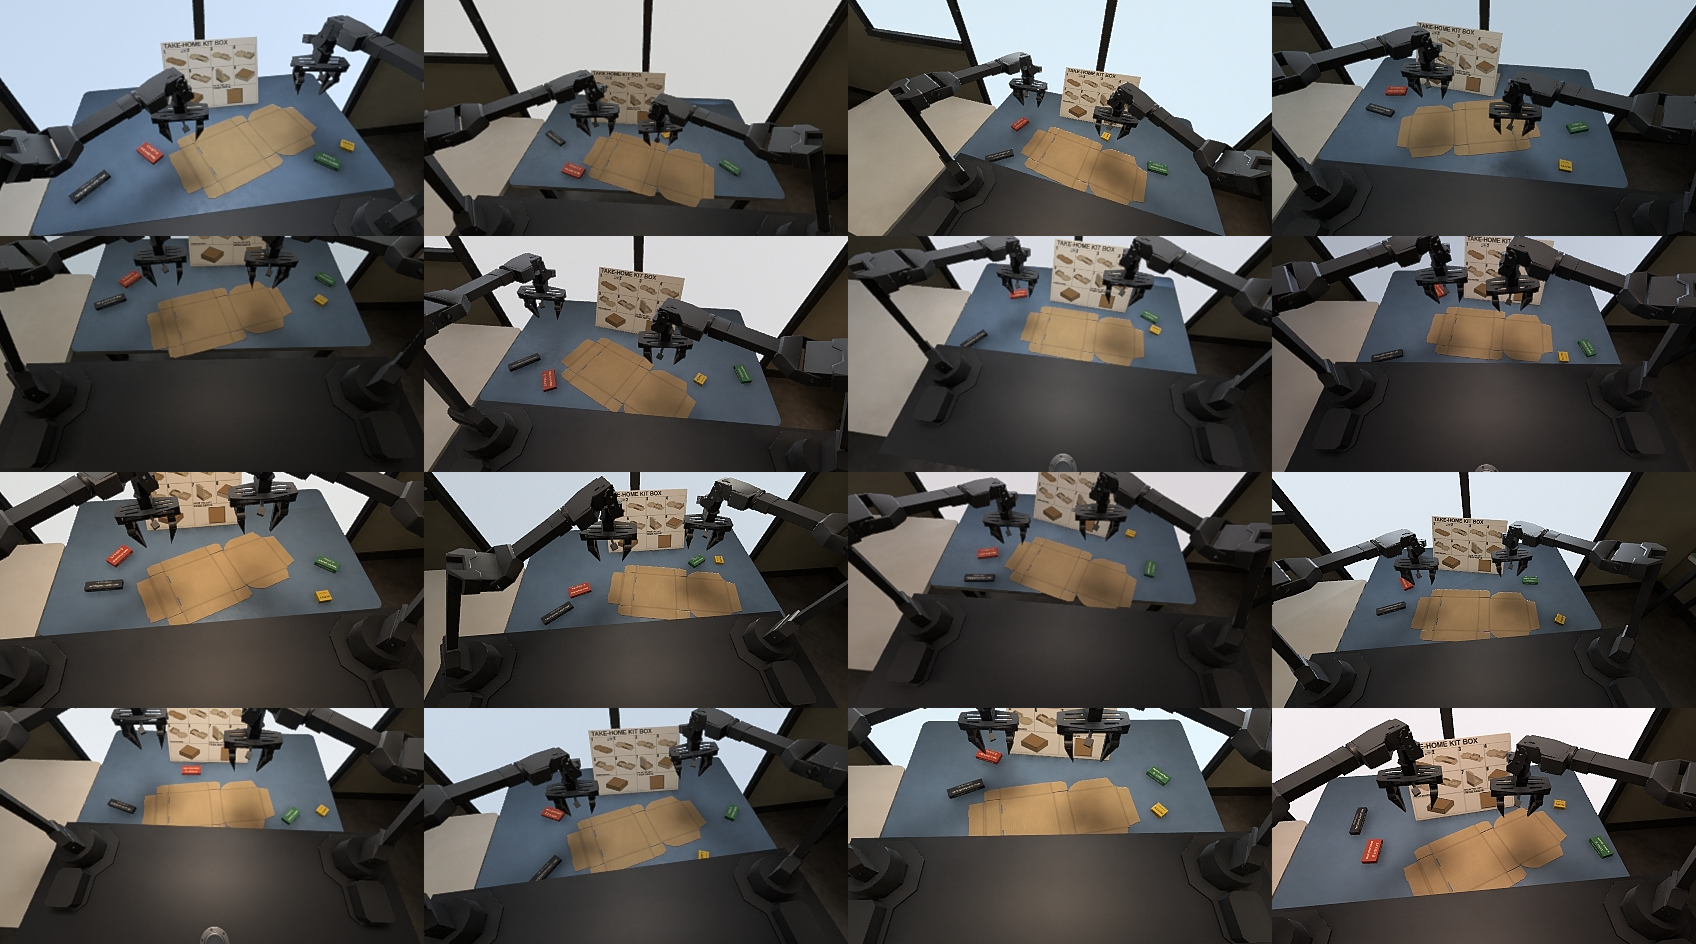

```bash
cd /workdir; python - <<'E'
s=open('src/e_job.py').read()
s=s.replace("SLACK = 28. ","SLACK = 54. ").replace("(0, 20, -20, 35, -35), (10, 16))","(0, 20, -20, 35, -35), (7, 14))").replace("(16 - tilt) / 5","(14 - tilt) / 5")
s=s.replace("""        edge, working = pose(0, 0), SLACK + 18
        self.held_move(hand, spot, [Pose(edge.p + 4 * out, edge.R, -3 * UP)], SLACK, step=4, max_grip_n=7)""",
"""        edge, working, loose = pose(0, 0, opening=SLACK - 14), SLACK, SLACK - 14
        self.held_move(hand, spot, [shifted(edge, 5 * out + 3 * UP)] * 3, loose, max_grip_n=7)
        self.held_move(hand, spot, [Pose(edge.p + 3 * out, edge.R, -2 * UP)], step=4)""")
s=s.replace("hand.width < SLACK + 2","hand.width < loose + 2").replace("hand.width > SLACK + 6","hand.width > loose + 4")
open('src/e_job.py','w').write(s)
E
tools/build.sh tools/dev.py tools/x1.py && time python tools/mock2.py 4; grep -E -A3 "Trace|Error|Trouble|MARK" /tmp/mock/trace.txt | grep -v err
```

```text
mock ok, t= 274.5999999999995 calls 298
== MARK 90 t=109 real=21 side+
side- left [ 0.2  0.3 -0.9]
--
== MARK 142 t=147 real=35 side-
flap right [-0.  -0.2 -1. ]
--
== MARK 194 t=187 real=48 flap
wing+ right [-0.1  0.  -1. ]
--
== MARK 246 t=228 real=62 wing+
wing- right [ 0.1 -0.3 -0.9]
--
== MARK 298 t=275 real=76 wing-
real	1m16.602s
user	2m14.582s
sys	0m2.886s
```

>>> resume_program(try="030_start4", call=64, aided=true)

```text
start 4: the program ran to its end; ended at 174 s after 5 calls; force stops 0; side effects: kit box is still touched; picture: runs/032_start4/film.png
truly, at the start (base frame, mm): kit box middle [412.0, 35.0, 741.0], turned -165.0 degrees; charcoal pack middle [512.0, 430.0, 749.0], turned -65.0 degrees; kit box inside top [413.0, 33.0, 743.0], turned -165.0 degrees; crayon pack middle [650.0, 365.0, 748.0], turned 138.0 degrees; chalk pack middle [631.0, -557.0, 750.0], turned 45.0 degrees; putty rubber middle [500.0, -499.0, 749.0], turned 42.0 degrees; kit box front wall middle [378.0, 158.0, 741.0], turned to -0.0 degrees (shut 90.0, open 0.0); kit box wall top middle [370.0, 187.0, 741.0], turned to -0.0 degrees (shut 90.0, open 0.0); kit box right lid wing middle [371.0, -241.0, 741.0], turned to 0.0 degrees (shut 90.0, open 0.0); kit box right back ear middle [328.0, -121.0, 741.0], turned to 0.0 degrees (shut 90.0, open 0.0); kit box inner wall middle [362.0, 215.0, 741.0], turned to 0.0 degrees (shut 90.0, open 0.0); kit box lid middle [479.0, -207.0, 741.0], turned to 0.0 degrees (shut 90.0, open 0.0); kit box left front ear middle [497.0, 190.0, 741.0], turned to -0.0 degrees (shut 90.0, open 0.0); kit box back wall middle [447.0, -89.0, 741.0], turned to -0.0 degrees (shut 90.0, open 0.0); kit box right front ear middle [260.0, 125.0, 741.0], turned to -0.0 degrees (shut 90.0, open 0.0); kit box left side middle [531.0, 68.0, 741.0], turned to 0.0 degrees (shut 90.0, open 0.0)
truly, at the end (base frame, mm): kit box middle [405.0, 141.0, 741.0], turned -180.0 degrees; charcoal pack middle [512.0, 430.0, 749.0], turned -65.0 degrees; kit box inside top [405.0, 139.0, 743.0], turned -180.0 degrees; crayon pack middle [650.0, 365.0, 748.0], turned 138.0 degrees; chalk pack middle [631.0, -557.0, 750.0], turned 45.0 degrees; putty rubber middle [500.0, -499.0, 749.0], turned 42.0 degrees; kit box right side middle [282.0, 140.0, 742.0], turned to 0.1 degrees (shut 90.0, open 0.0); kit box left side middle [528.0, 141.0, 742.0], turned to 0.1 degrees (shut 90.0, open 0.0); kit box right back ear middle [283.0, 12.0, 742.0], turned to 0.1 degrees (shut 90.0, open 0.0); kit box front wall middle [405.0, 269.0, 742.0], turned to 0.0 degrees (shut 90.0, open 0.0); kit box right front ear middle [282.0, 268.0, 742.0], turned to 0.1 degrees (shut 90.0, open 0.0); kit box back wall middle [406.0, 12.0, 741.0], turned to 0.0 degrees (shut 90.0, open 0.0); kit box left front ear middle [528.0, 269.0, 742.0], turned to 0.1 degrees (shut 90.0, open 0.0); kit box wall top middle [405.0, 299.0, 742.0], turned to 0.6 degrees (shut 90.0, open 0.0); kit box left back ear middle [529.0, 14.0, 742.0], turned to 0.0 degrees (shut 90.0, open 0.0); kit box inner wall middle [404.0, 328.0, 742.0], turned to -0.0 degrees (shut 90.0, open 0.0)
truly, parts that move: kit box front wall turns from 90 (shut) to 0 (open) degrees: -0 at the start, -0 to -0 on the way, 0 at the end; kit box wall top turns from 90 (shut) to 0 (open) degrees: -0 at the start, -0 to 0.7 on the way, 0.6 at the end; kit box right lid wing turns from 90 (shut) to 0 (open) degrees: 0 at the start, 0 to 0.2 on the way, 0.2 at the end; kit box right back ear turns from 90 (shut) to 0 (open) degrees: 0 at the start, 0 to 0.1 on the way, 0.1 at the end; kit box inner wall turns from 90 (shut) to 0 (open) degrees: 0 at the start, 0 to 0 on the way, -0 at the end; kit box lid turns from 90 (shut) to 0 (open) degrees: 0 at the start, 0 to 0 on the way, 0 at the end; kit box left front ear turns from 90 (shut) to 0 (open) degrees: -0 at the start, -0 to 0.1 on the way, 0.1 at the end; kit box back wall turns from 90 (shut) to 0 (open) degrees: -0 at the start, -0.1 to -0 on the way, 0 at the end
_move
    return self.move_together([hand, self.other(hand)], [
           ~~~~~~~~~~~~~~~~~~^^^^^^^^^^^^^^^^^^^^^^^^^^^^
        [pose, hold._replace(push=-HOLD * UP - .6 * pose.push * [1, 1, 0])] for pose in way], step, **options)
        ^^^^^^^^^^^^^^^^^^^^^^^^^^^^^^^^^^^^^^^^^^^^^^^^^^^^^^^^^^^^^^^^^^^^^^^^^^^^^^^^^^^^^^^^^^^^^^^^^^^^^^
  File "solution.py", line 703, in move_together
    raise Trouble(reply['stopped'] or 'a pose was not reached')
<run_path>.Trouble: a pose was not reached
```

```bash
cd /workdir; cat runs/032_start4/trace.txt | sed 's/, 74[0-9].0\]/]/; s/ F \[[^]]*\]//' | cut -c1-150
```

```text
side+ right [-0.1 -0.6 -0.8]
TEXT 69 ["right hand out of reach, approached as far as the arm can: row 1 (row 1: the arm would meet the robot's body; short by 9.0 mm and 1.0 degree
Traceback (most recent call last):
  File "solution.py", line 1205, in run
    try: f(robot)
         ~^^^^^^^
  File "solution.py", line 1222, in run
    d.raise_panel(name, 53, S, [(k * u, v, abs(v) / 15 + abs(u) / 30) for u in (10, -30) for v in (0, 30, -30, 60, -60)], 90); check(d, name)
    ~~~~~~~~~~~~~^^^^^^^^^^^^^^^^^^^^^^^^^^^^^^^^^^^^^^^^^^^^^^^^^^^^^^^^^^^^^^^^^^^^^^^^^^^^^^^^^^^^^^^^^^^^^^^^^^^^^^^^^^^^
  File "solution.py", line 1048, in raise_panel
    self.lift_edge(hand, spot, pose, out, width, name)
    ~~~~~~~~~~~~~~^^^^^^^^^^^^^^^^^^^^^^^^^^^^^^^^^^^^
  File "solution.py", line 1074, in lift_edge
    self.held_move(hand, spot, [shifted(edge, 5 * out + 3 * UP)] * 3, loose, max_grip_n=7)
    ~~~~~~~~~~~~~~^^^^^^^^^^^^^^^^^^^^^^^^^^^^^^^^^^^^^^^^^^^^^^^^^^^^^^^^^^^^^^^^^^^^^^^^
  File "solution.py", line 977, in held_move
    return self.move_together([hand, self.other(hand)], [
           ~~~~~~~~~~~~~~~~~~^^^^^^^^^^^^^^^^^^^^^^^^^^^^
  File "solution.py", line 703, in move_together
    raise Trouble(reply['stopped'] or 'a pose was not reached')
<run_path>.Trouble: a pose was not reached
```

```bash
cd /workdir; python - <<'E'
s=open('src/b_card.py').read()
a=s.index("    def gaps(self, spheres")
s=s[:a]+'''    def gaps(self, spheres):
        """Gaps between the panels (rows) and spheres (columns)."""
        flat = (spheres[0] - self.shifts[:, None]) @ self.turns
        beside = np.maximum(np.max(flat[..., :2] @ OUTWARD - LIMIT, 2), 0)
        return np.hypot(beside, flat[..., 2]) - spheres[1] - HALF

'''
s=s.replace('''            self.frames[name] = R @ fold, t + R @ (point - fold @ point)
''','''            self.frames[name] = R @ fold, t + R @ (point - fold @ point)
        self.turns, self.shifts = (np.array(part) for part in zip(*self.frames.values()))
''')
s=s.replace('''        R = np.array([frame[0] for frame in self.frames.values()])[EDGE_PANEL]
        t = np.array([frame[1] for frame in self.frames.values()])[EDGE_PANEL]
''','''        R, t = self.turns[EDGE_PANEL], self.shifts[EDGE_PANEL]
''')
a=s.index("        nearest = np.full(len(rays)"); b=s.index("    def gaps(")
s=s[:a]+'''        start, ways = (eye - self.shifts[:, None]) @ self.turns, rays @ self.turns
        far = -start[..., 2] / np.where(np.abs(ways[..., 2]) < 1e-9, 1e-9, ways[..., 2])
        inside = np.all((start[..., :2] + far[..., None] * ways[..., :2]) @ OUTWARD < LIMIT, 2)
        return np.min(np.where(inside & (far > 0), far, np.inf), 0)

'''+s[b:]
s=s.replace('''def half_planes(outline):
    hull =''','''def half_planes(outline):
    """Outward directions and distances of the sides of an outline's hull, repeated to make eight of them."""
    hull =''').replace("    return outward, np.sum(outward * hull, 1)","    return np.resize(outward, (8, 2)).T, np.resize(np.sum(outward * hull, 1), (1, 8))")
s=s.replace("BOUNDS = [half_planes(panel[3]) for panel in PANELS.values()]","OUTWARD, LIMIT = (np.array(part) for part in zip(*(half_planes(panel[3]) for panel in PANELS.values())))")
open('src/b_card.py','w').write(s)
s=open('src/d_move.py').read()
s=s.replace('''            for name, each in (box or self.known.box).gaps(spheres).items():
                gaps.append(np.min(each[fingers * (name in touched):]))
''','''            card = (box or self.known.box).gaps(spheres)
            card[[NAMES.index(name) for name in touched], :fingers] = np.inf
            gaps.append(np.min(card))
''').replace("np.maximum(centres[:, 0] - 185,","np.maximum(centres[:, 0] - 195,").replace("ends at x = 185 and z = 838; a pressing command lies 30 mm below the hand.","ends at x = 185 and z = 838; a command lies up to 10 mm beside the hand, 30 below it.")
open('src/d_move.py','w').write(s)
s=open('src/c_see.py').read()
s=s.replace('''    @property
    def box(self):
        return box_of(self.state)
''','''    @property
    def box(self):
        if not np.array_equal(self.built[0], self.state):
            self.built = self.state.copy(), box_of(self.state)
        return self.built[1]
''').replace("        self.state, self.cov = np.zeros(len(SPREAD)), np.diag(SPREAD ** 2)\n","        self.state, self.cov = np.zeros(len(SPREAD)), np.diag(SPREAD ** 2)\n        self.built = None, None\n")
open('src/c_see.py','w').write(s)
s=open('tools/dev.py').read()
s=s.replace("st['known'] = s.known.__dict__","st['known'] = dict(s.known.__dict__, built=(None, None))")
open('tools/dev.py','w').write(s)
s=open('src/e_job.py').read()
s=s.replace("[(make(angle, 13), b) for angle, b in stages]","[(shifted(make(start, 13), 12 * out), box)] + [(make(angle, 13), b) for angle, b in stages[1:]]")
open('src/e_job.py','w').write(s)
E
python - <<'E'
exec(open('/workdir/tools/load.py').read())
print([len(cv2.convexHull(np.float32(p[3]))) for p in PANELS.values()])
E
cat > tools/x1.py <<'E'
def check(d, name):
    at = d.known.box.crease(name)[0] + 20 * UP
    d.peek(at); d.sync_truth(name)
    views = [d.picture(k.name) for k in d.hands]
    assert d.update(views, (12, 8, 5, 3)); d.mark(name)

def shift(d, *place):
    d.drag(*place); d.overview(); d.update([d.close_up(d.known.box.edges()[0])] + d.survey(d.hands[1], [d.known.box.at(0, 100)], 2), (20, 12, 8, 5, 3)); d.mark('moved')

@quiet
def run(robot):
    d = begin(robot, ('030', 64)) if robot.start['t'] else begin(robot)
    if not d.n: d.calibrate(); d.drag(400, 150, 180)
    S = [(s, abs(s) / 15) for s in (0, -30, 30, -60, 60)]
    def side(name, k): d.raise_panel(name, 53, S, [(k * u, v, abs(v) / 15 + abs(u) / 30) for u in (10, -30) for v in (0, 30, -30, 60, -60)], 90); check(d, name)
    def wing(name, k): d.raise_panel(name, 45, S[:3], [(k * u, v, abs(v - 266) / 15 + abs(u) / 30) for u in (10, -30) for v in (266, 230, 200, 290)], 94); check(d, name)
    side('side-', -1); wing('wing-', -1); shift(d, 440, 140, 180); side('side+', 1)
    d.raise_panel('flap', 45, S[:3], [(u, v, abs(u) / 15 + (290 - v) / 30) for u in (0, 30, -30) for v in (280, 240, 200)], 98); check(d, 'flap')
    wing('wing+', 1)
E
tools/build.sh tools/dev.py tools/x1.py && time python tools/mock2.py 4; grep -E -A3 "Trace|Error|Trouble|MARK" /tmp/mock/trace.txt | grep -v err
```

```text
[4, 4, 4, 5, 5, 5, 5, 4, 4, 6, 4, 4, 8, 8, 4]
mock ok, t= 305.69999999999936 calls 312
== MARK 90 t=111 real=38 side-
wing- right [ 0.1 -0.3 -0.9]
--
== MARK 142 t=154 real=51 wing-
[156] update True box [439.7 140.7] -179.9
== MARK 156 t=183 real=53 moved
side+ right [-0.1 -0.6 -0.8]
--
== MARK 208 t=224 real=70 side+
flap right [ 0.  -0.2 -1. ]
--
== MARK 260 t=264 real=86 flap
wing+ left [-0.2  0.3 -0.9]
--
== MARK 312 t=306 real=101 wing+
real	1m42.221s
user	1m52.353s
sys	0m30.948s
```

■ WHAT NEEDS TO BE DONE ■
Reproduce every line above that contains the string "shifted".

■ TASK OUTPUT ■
        self.held_move(hand, spot, [shifted(edge, 5 * out + 3 * UP)] * 3, loose, max_grip_n=7)
    self.held_move(hand, spot, [shifted(edge, 5 * out + 3 * UP)] * 3, loose, max_grip_n=7)
s=s.replace("[(make(angle, 13), b) for angle, b in stages]","[(shifted(make(start, 13), 12 * out), box)] + [(make(angle, 13), b) for angle, b in stages[1:]]")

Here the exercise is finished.